Applying a Theory of Change Approach to the Evaluation of Comprehensive Community Initiatives
Progress, Prospects and Problems
This influential paper from the Aspen Institute proposed the ‘Theory of Change Approach' for the Comprehensive Community Initiative (CCI). Three stages in carrying out this approach are identified and elaborated, namely,
- surfacing and articulating a theory of change;
- measuring a CCI's activities and intended outcomes; and
- analyzing and interpreting the results of an evaluation, including their implications for adjusting the initiative's theory of change and its allocation of resources.

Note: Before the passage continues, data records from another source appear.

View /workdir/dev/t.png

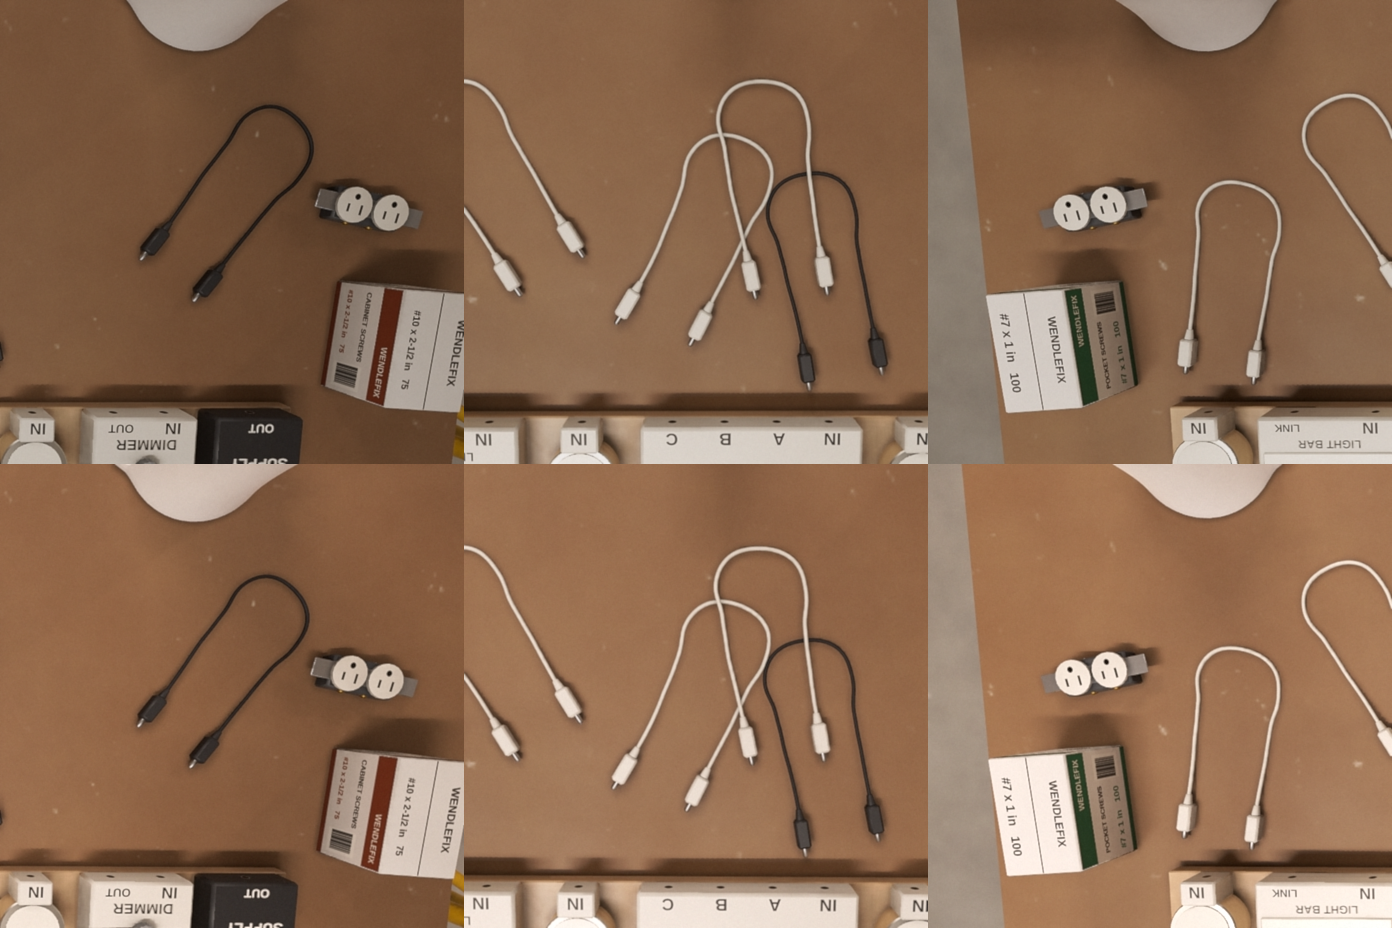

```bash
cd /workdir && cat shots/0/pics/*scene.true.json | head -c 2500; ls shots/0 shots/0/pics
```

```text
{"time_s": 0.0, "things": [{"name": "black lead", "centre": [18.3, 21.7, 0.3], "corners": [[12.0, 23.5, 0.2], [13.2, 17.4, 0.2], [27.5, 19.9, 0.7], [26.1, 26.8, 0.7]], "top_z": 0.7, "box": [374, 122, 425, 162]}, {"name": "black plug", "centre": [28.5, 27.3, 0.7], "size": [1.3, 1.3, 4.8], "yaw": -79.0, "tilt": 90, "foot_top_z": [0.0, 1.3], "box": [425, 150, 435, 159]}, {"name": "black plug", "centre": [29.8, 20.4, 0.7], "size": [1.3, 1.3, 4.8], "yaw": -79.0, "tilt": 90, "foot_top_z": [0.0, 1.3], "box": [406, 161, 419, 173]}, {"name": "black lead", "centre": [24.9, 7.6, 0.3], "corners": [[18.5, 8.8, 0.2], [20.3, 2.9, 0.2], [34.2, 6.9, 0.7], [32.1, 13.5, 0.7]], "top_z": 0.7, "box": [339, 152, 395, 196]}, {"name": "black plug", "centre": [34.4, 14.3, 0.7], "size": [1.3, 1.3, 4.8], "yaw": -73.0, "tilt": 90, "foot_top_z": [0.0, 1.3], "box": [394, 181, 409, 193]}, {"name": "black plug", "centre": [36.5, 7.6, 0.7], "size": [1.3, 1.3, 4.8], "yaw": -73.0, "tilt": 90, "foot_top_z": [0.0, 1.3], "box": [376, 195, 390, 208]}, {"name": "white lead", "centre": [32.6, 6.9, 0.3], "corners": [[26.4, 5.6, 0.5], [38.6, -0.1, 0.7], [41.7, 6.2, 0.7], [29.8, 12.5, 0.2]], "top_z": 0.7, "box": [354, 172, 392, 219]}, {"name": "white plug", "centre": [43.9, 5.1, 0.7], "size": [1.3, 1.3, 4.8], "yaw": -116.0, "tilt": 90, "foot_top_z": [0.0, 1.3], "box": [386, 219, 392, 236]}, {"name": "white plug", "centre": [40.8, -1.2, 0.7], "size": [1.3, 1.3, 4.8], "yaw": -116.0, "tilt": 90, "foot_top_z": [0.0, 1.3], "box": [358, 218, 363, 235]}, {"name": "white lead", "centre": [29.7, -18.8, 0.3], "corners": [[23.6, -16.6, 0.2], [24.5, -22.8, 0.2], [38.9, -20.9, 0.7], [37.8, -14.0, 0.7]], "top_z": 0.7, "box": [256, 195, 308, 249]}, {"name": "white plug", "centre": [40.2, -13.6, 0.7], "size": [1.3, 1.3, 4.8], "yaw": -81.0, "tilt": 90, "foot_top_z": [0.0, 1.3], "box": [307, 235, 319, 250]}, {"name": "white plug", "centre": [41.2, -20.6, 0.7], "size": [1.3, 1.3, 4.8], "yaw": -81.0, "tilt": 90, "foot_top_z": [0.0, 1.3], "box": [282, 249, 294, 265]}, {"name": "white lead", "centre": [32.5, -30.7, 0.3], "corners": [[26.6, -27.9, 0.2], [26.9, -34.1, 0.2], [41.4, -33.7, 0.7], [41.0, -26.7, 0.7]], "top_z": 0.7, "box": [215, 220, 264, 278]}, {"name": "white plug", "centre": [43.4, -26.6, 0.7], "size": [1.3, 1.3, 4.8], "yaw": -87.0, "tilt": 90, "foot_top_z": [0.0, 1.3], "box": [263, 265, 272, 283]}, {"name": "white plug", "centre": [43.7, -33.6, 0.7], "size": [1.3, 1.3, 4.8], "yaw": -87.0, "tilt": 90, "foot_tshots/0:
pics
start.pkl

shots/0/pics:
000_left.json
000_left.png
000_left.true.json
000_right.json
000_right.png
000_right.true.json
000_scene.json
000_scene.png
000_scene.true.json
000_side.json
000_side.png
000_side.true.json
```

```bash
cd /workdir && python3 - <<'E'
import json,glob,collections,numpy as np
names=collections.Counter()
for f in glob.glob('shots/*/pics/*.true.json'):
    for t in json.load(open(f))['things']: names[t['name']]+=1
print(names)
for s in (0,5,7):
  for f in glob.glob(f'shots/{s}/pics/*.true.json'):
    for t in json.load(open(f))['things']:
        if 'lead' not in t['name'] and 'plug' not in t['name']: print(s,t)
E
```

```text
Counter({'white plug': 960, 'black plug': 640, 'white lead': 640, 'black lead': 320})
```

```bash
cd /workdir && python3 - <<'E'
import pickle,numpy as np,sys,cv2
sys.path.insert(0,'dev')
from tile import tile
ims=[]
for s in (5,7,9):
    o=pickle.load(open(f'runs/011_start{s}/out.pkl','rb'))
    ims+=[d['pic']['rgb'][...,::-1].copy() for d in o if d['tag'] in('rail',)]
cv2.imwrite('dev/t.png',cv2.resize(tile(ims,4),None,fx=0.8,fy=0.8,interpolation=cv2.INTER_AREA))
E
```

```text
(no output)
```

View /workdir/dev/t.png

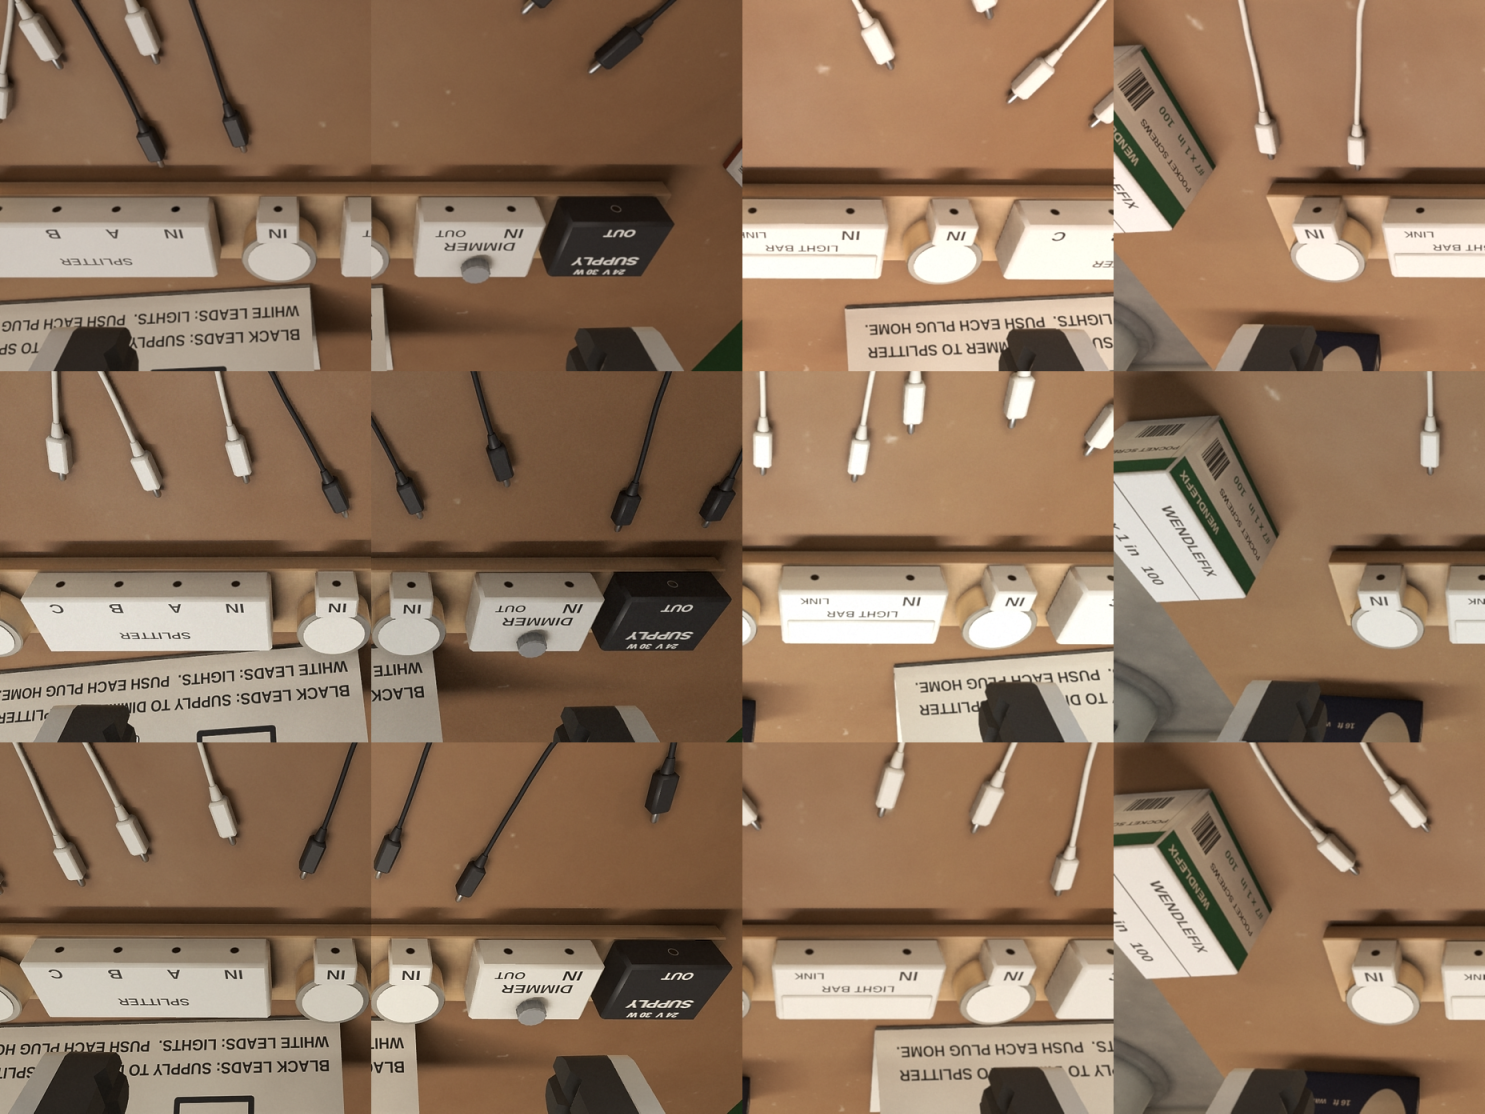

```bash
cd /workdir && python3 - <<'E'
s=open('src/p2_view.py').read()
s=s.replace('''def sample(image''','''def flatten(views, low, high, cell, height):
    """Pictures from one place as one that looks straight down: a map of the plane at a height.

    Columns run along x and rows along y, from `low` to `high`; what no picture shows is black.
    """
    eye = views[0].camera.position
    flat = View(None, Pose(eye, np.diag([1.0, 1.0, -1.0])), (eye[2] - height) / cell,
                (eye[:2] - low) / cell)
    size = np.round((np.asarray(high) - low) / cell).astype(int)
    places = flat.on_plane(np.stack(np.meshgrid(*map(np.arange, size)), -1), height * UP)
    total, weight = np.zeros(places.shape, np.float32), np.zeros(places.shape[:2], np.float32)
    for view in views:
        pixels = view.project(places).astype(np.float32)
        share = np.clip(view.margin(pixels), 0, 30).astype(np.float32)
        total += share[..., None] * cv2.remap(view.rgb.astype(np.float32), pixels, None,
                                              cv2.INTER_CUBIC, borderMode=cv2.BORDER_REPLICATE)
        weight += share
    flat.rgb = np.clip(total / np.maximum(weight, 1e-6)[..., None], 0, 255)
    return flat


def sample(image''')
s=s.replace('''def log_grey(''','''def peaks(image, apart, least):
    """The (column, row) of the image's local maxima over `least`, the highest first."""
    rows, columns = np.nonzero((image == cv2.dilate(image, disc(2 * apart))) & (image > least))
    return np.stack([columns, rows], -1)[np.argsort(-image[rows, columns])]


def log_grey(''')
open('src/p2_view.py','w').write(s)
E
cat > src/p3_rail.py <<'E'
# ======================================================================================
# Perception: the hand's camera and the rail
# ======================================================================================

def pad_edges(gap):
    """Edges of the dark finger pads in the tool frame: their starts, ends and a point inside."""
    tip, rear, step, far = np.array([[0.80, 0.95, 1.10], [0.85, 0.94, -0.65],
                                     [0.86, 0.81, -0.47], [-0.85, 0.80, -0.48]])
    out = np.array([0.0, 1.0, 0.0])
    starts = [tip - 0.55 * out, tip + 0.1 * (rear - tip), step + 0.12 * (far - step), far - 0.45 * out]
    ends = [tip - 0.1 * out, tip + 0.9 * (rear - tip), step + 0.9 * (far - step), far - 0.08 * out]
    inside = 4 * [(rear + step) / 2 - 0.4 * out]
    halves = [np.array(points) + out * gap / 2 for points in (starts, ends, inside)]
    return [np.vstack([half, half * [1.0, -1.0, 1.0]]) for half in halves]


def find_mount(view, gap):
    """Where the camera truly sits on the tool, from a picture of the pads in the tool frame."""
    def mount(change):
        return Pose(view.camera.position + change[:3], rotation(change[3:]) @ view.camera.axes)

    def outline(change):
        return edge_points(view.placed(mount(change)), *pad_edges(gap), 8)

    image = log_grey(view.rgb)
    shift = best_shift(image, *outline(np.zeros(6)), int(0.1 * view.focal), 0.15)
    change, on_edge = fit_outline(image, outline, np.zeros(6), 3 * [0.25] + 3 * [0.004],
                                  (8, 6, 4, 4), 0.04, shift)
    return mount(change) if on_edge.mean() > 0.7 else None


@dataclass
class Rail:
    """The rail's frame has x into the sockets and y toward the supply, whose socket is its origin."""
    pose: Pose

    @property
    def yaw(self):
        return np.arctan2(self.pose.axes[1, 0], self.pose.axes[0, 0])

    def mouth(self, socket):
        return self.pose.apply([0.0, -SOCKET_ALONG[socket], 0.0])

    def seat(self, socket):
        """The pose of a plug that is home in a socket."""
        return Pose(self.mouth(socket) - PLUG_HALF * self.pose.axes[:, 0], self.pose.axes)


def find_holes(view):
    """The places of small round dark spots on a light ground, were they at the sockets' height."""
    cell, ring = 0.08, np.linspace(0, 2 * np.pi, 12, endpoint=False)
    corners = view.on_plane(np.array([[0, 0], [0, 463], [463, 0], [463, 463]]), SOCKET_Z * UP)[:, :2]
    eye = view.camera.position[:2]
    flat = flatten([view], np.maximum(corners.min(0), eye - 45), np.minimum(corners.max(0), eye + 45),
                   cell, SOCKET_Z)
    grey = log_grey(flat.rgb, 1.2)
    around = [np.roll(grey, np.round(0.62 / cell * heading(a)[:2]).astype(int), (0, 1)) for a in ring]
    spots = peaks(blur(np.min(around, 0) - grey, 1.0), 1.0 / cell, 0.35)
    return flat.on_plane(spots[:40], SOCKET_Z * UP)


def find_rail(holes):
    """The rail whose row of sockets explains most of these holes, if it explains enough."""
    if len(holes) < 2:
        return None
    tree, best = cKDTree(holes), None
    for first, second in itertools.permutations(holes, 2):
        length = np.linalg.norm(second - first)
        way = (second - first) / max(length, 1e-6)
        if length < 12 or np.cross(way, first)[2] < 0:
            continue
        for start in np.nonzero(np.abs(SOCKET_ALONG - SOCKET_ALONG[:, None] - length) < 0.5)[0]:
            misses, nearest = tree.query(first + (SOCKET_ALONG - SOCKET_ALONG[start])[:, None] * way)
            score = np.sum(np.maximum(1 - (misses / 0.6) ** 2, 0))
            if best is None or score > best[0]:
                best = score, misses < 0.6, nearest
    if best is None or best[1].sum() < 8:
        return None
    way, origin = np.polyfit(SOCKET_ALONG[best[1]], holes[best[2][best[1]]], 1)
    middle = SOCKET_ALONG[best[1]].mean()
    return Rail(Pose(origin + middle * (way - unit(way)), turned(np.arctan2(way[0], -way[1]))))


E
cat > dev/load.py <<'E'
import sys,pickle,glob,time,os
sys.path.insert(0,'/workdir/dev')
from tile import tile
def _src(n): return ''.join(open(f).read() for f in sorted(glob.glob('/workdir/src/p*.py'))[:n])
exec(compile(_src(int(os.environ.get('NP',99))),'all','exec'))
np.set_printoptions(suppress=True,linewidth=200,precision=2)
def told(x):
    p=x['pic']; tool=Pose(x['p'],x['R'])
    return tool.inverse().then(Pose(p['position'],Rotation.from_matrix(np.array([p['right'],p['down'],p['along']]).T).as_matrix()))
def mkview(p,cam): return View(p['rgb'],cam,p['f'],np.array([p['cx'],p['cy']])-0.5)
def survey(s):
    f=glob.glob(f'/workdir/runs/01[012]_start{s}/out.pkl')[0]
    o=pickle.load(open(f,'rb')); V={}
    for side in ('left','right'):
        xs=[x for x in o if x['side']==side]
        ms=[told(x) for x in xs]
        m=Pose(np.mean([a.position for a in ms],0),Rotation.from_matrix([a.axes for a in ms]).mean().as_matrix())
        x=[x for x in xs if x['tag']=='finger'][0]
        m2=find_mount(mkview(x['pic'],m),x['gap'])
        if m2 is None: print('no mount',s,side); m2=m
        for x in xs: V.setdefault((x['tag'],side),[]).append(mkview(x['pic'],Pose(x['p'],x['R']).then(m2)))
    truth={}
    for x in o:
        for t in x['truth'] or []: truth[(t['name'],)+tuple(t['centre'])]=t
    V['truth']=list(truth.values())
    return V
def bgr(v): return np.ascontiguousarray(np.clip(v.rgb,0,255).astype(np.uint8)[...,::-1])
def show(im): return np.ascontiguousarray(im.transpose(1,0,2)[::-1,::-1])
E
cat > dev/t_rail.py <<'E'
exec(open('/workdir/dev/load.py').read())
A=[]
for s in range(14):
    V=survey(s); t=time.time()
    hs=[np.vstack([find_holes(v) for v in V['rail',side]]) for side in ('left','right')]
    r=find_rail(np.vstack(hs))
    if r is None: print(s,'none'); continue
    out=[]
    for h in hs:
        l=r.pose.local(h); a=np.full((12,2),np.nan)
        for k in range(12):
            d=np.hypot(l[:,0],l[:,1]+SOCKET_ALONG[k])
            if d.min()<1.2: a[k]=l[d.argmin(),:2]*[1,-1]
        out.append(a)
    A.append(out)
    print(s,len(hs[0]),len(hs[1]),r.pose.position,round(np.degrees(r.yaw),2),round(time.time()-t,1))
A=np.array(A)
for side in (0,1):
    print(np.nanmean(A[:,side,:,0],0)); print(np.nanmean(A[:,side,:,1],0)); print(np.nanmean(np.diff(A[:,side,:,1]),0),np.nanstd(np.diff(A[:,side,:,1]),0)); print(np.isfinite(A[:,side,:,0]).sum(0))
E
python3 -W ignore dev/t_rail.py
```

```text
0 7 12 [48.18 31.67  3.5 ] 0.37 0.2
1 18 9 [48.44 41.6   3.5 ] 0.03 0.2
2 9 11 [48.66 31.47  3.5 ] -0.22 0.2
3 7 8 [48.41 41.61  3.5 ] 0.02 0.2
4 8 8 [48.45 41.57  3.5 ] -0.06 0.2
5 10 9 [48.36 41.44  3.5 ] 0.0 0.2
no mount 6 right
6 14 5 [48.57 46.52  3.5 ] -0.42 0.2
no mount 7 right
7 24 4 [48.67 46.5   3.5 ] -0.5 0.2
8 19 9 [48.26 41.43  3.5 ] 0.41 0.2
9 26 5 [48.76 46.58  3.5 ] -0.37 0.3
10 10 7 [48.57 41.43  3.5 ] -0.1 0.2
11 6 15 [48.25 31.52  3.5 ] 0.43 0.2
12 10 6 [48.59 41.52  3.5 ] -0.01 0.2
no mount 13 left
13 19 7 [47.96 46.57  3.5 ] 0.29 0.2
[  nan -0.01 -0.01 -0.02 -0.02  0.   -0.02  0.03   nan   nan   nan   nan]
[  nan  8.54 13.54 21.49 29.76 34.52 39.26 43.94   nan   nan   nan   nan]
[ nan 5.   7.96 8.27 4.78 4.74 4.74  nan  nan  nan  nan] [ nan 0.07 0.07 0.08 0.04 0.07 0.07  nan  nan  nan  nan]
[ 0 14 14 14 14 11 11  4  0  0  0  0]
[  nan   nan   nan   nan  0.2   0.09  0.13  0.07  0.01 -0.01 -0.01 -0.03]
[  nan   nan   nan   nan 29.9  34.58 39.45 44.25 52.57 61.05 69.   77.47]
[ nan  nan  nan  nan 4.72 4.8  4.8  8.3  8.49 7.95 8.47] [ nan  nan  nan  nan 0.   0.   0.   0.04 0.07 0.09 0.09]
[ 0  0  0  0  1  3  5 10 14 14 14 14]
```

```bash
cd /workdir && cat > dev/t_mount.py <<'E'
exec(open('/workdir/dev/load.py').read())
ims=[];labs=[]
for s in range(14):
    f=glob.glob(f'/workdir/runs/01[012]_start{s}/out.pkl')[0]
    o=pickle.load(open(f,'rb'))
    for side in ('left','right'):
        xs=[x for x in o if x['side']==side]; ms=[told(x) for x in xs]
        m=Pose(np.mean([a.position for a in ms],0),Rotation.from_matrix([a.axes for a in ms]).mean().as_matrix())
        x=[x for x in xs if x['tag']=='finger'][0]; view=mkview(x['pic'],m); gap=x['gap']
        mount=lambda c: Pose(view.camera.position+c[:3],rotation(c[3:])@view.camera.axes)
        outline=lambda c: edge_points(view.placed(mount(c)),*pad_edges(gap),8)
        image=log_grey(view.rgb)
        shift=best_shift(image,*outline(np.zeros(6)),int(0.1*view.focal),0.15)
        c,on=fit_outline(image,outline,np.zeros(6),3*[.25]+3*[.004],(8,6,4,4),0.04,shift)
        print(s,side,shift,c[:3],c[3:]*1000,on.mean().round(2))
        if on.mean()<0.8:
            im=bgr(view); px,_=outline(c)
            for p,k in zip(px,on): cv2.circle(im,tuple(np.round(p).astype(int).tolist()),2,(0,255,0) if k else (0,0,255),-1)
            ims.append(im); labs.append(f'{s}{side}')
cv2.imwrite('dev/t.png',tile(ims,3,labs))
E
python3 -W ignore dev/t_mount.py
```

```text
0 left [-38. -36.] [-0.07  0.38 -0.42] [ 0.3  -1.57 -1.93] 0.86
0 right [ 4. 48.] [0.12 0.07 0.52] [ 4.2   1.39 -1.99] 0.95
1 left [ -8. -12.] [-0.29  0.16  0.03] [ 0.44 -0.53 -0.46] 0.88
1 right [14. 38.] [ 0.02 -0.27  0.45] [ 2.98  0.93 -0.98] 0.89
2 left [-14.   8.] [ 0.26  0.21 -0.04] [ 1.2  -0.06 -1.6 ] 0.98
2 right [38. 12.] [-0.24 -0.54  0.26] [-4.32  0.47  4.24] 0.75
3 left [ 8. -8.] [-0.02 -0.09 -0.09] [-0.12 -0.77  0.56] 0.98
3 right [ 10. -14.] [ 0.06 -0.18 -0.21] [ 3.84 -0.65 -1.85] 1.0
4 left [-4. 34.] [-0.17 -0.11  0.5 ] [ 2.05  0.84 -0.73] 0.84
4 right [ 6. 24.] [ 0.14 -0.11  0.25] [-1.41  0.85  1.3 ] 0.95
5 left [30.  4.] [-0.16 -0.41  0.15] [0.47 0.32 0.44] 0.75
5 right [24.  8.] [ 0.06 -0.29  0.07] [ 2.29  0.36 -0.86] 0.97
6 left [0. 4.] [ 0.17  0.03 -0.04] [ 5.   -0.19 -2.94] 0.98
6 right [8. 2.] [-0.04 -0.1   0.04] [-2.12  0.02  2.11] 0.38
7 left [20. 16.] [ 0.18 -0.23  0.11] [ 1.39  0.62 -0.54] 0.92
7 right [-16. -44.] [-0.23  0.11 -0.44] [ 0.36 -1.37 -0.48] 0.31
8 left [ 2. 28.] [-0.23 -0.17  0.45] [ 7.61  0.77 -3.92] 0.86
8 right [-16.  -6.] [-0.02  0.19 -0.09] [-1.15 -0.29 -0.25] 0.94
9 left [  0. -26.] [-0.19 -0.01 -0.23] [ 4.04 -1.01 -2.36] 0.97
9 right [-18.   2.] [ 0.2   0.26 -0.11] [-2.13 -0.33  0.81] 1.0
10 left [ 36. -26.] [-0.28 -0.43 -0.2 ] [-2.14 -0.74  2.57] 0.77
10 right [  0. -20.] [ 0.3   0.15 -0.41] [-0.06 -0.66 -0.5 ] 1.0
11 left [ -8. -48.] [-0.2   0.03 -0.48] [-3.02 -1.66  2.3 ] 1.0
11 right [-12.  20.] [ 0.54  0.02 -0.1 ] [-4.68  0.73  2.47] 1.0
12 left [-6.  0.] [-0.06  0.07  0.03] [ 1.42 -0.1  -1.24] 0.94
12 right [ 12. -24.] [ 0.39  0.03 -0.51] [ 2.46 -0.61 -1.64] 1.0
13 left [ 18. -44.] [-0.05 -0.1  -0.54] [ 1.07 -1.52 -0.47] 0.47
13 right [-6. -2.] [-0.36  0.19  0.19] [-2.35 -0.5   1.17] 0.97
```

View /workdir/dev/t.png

What makes this approach different from conventional evaluation process is "CCI theories have multiple strands (economic, political, and social), which operate at many levels (community, institutional, personal network, family, and individual), are co-constructed in a collaborative process by diverse stakeholders, and evolve over the course of the initiative." The TOC approach is defined as "a systematic and cumulative study of the links between activities, outcomes, and contexts of the initiative." Three attributes of an effective TOC approach are that it is plausible, doable, and testable. The paper provides case examples on how to develop designs that meet this criteria In conclusion, some of the strengths of TOC approach are:
- It generates useful learning over the life span of the initiative and can spawn cross-initiative learning;
- It promotes "collaboration and engagement at the community level focused on products and outcomes;"
- It facilitates the "diffusion of responsibility."
One identified weakness is that stakeholders "need to invest time and political capital in developing plausible, doable, and testable theories of change."